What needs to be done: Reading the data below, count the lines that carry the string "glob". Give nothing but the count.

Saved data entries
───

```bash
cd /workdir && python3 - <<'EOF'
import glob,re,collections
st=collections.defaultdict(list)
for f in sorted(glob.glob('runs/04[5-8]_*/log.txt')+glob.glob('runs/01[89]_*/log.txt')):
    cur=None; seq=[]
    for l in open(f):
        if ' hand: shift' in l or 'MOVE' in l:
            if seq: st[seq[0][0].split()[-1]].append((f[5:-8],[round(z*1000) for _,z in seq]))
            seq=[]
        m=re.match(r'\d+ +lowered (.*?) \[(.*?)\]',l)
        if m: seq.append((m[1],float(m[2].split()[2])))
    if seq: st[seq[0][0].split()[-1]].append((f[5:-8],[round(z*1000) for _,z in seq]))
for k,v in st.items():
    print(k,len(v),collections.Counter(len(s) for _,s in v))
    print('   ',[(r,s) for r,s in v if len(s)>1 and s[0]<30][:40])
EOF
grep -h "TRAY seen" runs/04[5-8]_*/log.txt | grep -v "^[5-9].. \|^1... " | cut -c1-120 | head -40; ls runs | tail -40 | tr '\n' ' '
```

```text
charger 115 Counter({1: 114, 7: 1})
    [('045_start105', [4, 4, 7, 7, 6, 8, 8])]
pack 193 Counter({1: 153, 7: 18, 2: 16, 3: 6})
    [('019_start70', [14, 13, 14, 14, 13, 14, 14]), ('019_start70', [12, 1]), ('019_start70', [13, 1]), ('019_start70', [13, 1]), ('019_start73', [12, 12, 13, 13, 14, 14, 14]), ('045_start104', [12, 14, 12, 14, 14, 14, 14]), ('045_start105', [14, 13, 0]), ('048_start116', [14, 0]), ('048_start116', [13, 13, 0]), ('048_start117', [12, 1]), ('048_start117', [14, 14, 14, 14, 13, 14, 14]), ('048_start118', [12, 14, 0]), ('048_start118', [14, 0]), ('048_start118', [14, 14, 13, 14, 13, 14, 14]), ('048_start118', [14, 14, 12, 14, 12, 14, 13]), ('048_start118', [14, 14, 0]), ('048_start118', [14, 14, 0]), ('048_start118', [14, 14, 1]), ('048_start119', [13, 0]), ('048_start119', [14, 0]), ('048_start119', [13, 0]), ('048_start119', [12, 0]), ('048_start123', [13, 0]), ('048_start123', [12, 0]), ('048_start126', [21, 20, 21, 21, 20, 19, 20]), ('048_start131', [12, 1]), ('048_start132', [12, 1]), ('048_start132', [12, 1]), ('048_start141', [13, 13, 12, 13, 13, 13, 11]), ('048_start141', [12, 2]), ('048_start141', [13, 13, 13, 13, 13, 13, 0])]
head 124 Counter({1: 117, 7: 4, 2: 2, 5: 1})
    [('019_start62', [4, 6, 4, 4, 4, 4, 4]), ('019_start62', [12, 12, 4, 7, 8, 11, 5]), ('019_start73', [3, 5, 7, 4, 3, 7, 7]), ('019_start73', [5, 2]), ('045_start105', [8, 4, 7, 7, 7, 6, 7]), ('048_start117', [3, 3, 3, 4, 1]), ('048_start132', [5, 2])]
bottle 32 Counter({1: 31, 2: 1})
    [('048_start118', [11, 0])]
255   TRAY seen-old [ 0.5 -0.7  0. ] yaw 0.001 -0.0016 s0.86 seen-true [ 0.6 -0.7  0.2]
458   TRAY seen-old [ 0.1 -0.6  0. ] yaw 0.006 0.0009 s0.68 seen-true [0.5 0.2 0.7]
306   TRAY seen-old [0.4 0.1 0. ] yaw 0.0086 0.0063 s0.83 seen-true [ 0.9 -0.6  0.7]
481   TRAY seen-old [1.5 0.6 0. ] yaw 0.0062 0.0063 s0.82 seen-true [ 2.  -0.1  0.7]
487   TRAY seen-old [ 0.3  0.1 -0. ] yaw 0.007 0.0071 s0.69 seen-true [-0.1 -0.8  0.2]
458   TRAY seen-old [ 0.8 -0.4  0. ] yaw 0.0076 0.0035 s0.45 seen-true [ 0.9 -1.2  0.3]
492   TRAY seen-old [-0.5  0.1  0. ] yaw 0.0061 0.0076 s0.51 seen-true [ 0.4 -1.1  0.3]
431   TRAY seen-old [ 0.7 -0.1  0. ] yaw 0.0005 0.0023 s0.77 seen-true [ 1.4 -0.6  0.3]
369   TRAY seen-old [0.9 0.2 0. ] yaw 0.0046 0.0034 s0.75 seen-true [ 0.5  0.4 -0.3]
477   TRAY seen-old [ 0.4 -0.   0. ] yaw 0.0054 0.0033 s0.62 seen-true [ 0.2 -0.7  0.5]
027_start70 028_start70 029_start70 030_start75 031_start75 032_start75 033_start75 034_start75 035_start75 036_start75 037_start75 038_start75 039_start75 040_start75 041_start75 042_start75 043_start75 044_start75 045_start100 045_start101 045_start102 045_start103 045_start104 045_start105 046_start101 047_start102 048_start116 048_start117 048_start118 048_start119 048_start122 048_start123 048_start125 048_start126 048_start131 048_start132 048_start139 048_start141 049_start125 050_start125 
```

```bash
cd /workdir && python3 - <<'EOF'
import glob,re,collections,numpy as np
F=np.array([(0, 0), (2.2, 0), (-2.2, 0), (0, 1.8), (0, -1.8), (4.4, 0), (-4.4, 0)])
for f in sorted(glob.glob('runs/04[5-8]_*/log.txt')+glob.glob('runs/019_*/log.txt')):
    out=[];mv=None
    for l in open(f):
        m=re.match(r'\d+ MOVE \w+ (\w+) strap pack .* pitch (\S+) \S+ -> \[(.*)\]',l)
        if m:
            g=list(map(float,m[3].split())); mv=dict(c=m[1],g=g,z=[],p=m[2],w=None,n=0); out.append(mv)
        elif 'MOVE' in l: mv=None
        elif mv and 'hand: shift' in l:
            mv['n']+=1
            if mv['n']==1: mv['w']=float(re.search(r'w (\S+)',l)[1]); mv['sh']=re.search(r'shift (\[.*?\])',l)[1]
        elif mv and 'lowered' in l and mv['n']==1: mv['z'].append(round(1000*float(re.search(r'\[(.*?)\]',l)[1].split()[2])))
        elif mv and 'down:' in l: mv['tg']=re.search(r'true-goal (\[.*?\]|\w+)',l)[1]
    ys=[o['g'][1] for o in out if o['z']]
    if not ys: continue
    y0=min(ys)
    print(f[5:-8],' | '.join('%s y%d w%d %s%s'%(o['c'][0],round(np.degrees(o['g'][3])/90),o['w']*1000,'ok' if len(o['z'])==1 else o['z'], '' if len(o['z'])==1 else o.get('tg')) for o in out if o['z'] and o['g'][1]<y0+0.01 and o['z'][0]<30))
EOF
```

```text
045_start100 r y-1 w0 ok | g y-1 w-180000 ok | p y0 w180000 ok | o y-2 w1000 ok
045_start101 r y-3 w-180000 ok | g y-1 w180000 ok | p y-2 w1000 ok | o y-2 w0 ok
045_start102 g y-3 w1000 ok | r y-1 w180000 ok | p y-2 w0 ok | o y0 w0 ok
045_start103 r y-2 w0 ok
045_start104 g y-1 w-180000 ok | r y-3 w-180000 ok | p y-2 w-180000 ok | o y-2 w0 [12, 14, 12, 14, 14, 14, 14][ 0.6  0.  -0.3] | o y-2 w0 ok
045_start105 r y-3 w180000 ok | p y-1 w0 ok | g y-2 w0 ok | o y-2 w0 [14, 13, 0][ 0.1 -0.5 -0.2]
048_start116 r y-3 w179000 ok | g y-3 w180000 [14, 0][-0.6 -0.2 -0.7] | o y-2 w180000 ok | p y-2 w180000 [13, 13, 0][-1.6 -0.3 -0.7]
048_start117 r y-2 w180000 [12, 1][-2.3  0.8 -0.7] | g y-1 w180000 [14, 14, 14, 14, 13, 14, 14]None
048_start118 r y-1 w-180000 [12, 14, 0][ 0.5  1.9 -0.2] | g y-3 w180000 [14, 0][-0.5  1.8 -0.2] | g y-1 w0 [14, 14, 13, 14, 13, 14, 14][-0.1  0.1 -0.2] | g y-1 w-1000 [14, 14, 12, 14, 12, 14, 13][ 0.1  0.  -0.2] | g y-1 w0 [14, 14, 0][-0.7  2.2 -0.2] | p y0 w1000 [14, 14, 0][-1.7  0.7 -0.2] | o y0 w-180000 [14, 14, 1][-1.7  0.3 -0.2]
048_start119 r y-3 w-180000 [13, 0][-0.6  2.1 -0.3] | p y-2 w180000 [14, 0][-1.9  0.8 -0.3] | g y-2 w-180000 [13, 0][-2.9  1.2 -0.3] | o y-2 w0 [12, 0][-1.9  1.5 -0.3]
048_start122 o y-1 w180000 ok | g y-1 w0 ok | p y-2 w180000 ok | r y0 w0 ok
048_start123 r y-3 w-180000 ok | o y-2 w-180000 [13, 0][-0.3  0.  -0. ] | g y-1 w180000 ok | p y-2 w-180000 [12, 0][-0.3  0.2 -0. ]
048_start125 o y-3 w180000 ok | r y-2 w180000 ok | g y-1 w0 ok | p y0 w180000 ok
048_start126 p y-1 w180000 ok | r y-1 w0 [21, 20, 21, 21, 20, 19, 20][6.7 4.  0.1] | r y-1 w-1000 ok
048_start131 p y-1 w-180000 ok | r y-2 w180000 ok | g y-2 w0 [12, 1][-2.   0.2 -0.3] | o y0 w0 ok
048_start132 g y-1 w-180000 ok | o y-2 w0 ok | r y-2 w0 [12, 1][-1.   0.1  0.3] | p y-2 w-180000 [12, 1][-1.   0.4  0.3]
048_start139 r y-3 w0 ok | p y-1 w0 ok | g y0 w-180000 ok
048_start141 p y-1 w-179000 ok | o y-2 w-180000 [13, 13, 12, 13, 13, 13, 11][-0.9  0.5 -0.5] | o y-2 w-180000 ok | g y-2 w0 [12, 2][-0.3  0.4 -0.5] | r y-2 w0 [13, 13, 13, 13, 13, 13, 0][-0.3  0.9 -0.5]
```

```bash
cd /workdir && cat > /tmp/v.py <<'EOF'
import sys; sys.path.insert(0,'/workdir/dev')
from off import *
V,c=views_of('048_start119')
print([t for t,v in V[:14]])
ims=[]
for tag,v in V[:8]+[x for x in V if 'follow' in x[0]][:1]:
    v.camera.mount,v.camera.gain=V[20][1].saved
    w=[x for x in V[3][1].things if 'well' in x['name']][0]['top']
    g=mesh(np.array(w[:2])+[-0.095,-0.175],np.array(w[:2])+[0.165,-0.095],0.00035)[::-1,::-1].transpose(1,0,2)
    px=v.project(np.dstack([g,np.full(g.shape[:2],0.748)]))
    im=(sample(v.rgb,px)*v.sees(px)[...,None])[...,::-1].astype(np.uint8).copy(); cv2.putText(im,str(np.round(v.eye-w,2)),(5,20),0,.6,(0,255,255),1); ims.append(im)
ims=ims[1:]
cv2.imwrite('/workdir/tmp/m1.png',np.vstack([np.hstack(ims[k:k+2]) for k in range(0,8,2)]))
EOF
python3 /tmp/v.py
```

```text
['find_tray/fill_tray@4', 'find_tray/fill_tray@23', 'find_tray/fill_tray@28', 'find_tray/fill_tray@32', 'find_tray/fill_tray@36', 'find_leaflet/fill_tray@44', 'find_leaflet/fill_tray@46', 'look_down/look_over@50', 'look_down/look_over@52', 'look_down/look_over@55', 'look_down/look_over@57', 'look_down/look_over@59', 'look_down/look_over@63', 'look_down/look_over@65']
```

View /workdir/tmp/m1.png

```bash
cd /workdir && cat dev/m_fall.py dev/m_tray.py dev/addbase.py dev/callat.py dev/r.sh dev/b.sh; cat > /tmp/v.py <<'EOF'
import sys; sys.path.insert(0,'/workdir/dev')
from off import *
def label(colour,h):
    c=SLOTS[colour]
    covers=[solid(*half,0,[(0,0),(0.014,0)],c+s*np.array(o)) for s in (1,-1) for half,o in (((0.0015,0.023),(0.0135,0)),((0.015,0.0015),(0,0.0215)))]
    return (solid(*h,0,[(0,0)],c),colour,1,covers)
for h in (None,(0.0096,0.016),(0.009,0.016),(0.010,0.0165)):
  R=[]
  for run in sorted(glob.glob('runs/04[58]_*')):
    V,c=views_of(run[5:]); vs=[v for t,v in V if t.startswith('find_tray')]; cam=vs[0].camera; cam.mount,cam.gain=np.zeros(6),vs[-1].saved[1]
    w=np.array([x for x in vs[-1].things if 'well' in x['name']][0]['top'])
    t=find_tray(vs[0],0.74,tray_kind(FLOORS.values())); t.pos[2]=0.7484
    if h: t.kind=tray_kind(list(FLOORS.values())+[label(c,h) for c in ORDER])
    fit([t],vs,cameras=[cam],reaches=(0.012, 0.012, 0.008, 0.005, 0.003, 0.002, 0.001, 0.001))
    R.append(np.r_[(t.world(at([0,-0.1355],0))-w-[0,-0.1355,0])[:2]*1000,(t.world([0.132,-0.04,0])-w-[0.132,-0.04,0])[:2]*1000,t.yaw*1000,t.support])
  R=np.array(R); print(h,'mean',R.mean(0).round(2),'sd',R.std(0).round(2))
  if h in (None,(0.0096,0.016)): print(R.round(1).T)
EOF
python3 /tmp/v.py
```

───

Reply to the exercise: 5